Department of Pathology, Yale University School of Medicine, New Haven, Connecticut, USA.
Department of Pathology and Laboratory Medicine, Memorial Sloan Kettering Cancer Center, New York, New York, USA.
Cancer Cytopathol. 2023 Jan;131(1):37-49. doi: 10.1002/cncy.22637. Epub 2022 Aug 30.
Intraductal papillary neoplasm of the bile duct (IPNB) is a rare premalignant neoplasm that can progress to invasive adenocarcinoma. In this retrospective study, cases of IPNB were reviewed to examine cytomorphologic and molecular features.
IPNB cytology cases with histopathologic confirmation were retrieved from the pathology archives. The cytomorphologic features such as cellularity, architecture, cell type, and cellular details were analyzed.
The cohort included 13 cases (six brushings, six fine-needle aspirations [FNA], and one combined brushing and FNA). The lesions involved common bile duct in nine cases (69%) and hepatic duct in four cases (31%). Original cytological diagnoses included adenocarcinoma (five, 38%), suspicious for adenocarcinoma (one, 8%), neoplasm (three, 23%), atypical (three, 23%), and reactive (one, 8%). The cytomorphologic features included moderate/high cellularity (12, 92%), papillary and/or complex papillary architecture (10, 77%), columnar cells (11, 85%), vacuolated cytoplasm (12, 92%), enlarged nuclei (13, 100%), and fine granular chromatin (12, 92%). Background mucin, necrosis and acute inflammation were seen in four (31%), four (31%), and two (15%) cases, respectively. KRAS testing was performed in nine cases with mutant KRAS found in five (56%).

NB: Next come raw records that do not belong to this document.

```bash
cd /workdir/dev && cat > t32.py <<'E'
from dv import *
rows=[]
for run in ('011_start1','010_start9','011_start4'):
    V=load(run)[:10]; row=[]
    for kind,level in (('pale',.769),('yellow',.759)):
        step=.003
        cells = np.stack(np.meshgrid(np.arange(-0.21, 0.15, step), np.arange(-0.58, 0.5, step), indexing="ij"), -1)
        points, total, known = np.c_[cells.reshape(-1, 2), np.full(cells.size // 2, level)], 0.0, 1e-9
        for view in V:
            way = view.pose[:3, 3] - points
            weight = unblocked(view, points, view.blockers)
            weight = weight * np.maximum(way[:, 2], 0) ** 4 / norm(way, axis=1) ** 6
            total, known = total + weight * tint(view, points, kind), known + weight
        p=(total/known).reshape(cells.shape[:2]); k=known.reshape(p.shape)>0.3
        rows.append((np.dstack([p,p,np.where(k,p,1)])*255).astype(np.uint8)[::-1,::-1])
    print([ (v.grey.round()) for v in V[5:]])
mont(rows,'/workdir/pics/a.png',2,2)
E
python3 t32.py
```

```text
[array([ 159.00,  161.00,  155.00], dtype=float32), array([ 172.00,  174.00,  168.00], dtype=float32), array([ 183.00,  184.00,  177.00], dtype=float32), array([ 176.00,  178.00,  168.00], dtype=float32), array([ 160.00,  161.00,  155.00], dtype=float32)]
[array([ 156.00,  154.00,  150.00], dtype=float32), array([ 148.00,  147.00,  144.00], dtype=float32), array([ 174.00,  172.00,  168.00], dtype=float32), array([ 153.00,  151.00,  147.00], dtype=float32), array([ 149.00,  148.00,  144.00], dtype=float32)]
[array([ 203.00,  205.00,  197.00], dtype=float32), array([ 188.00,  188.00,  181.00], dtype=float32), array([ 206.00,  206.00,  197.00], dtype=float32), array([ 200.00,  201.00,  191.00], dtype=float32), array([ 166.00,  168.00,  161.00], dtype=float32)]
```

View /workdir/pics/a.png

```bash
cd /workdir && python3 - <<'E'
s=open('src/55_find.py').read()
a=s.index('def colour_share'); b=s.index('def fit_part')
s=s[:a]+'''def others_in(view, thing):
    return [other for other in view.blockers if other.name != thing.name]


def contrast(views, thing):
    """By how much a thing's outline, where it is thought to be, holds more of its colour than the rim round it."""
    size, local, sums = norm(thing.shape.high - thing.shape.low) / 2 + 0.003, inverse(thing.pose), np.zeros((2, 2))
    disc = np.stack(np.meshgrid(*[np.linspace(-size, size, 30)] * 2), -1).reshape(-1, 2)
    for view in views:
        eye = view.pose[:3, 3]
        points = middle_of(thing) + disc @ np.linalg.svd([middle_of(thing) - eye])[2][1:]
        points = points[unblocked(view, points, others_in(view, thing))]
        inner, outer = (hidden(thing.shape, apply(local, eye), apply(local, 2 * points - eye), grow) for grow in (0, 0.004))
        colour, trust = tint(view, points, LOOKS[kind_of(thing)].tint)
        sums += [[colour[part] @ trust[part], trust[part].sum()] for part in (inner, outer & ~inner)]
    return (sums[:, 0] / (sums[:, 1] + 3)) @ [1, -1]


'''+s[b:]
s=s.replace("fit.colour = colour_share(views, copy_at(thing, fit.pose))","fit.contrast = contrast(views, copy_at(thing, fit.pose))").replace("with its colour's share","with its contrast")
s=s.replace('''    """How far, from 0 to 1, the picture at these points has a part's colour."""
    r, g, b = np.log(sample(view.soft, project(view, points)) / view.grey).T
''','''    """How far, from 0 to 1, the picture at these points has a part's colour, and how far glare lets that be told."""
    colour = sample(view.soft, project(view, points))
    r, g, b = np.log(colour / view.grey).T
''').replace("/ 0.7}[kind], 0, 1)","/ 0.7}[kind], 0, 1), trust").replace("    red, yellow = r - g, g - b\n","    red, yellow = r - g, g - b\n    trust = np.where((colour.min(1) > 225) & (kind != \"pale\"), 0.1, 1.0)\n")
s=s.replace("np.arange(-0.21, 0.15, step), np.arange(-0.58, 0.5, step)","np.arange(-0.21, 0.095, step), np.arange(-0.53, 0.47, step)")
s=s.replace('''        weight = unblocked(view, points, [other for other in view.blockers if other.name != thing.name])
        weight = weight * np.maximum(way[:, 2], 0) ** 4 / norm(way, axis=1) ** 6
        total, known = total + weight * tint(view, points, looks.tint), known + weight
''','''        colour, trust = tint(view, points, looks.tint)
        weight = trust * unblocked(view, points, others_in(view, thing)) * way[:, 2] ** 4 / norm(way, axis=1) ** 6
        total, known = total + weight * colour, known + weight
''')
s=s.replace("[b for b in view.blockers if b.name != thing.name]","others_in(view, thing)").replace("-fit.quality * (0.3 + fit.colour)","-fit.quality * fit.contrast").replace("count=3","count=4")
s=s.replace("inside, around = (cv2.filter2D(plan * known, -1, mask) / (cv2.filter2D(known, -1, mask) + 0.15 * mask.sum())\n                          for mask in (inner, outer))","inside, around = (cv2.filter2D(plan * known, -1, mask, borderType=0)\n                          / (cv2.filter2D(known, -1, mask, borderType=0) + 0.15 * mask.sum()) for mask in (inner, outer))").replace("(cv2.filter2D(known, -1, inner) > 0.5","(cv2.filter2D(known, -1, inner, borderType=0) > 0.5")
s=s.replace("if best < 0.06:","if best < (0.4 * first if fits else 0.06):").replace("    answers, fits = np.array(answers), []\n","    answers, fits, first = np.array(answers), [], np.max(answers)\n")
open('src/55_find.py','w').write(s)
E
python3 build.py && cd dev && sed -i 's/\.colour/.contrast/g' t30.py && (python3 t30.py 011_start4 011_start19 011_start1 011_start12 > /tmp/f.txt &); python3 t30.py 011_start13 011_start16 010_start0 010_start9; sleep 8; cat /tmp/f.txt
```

Our study demonstrated that IPNB cytology specimens were relatively cellular with a wide spectrum of cytomorphology; however, most cases harbored adenocarcinoma or high-grade dysplasia. The characteristic cytomorphologic features included papillary/complex papillary clusters of columnar cells with vacuolated cytoplasm, enlarged nuclei, and fine granular chromatin in relatively cellular specimens. KRAS mutations identified may have potential diagnostic and therapeutic implications.
胆管内乳头状肿瘤(IPNB)是一种罕见的癌前病变,可进展为浸润性腺癌。在这项回顾性研究中,我们对 IPNB 病例进行了研究,以检查其细胞形态学和分子特征。
从病理档案中检索到具有组织病理学证实的 IPNB 细胞学病例。分析了细胞形态学特征,如细胞密度、结构、细胞类型和细胞细节。
该队列包括 13 例病例(6 例刷检、6 例细针穿刺抽吸术[FNA]和 1 例刷检和 FNA 联合)。病变累及胆总管 9 例(69%),肝内胆管 4 例(31%)。最初的细胞学诊断包括腺癌(5 例,38%)、可疑腺癌(1 例,8%)、肿瘤(3 例,23%)、非典型(3 例,23%)和反应性(1 例,8%)。细胞形态学特征包括中/高细胞密度(12 例,92%)、乳头状和/或复杂乳头状结构(10 例,77%)、柱状细胞(11 例,85%)、空泡状细胞质(12 例,92%)、细胞核增大(13 例,100%)和细颗粒状染色质(12 例,92%)。4 例(31%)可见背景黏液、坏死和急性炎症,4 例(31%)和 2 例(15%)可见背景黏液、坏死和急性炎症。在 9 例病例中进行了 KRAS 检测,发现 5 例(56%)存在 KRAS 突变。
我们的研究表明,IPNB 细胞学标本相对具有细胞性,细胞形态学表现广泛;然而,大多数病例存在腺癌或高级别异型增生。特征性的细胞形态学特征包括乳头状/复杂乳头状簇状柱状细胞,伴有空泡状细胞质、细胞核增大和细颗粒状染色质,在相对具有细胞性的标本中。鉴定出的 KRAS 突变可能具有潜在的诊断和治疗意义。